How Complex PTSD Affects Daily Life
While PTSD treatment often centers around a single event, Complex PTSD treatment focuses on the global themes shaped by chronic trauma—such as trust, safety, identity, boundaries, and relational patterns.
Some common indicators of Complex PTSD include:
-
Intense distrust of others
-
Deep self-doubt or distrust of your own intuition
-
Chronic feelings of unsafety
-
Frequent dissociation or “checking out”
-
Expecting worst-case scenarios
-
Difficulty experiencing joy
-
Relationship struggles or patterns of attracting unsafe people
-
Global negativity about yourself, others, or the world
-
Emotional overwhelm across many areas of life
People with Complex PTSD often feel that every part of life is harder—relationships, work, school, self-care, decision-making, boundaries, and emotional regulation.
Why Early Trauma Often Leads to Re-Traumatization
When trauma happens early, especially in childhood, it can distort your internal sense of safety.
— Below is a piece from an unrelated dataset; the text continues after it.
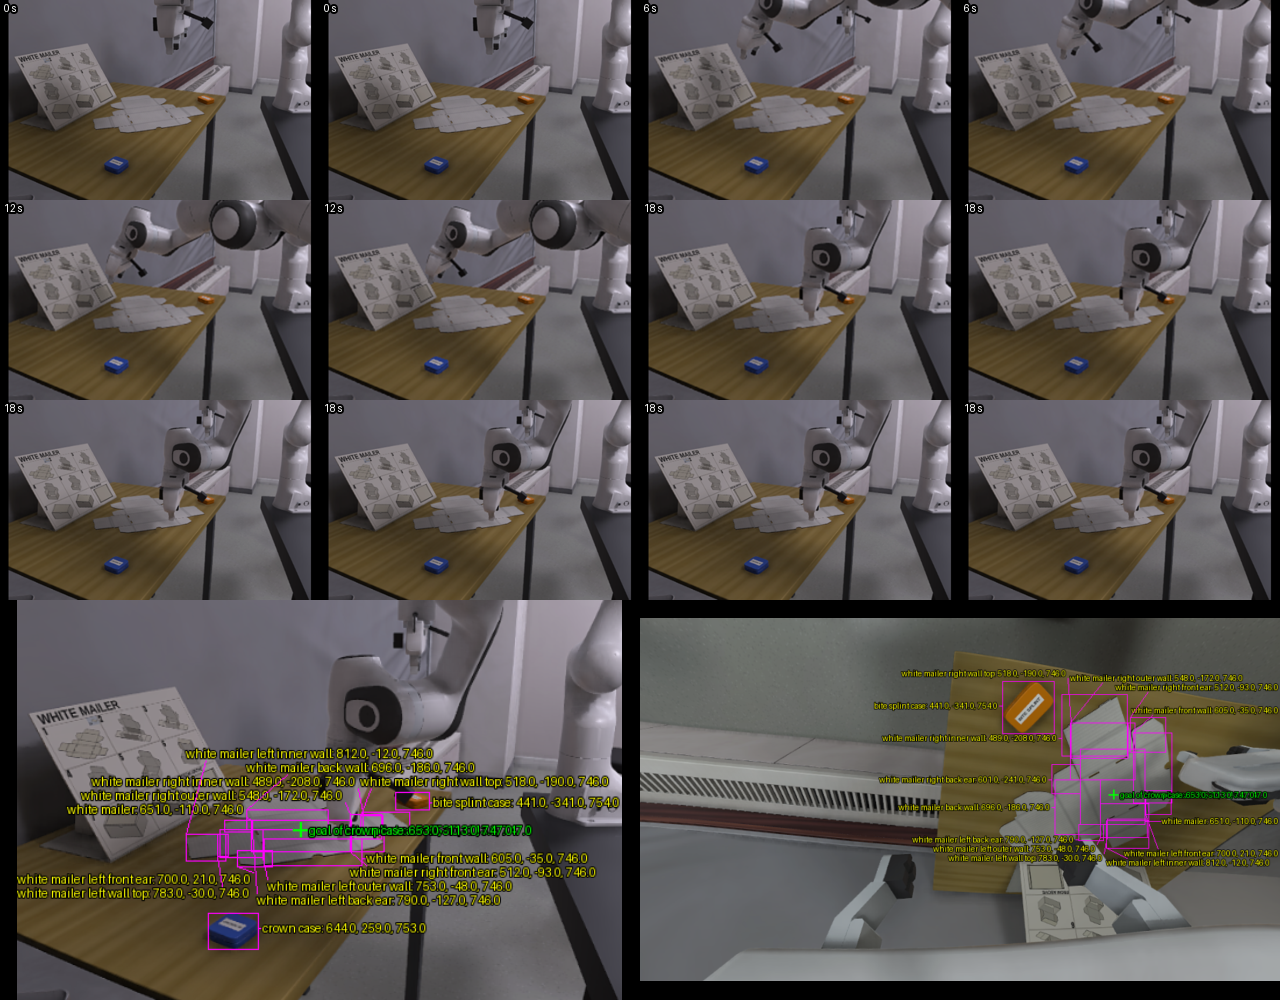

For example:
-
A child who experienced sexual abuse may grow up perceiving unsafe behaviors as “normal.”
-
A child who lived with emotional abuse may later tolerate unhealthy or narcissistic abuse in relationships.
-
Someone raised in chronic stress may feel strangely “at home” around chaos.
The body recognizes familiarity. Without trauma-informed care and healing, people may unintentionally walk back into environments that replicate earlier wounds.
Complex PTSD and Other Diagnoses
Complex PTSD symptoms can overlap with:
-
Borderline Personality Disorder
-
Bipolar Disorder
-
Anxiety disorders
-
Depression
-
Relationship trauma patterns
-
Features that develop from long-term emotional abuse or narcissistic abuse
This is why accurate assessment and trauma-informed treatment matter.
Healing Is Absolutely Possible
As a trauma therapist trained in EMDR therapy, somatic trauma therapy, and mindfulness-based approaches, I help clients across Westlake Village, Thousand Oaks, Agoura Hills, Calabasas, Ventura, Los Angeles, and the broader California community explore the root of their symptoms—not just the surface-level behaviors.
Understanding the distinction between PTSD and Complex PTSD allows us to map the right path toward healing. Whether you’re navigating emotional abuse, sexual abuse, relationship trauma, or long-term attachment wounds, you deserve support that honors the complexity of your experiences.
Complex PTSD does not have to be “complex”—it’s a story that can be rewritten.